Select your format based upon: 1) how you want to read your book, and 2) compatibility with your reading tool. To learn more about using Bookshare with your device, visit the "Using Bookshare" page in the Help Center.
Here is an overview of the specialized formats that Bookshare offers its members with links that go to the Help Center for more information.
- Bookshare Web Reader - a customized reading tool for Bookshare members offering all the features of DAISY with a single click of the "Read Now" link.
- DAISY (Digital Accessible Information System) - a digital book file format. DAISY books from Bookshare are DAISY 3.0 text files that work with just about every type of access technology that reads text. Books that contain images will have the download option of ‘DAISY Text with Images’.

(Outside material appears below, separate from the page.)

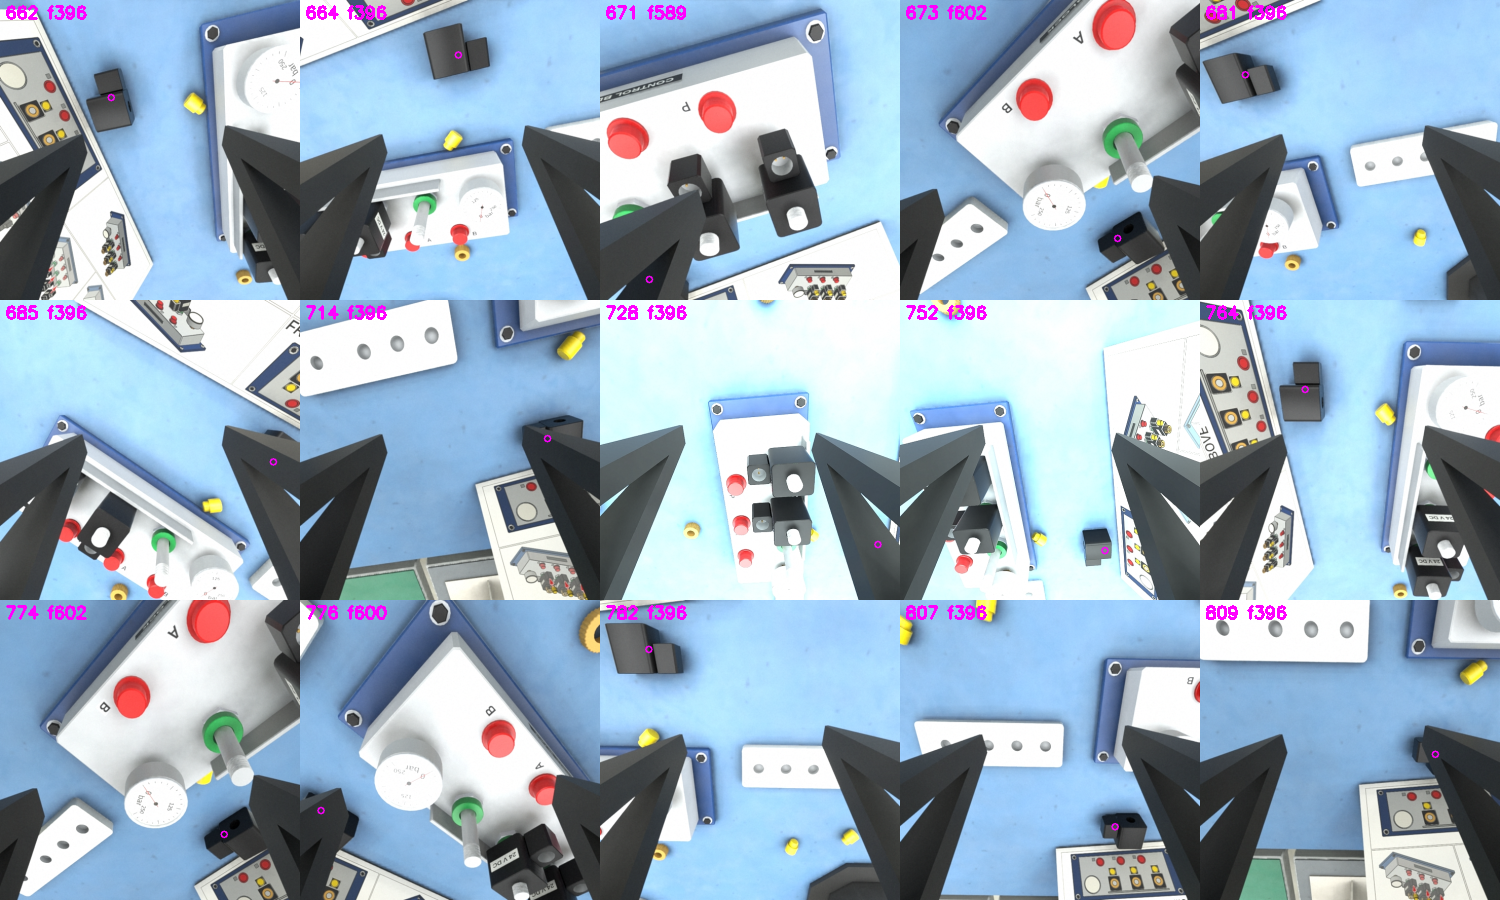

- BRF (Braille Refreshable Format) - digital Braille for use with refreshable Braille devices and Braille embossers.
- MP3 (Mpeg audio layer 3) - Provides audio only with no text. These books are created with a text-to-speech engine and spoken by Kendra, a high quality synthetic voice from Ivona. Any device that supports MP3 playback is compatible.
- DAISY Audio - Similar to the Daisy 3.0 option above; however, this option uses MP3 files created with our text-to-speech engine that utilizes Ivona's Kendra voice. This format will work with Daisy Audio compatible players such as Victor Reader Stream and Read2Go.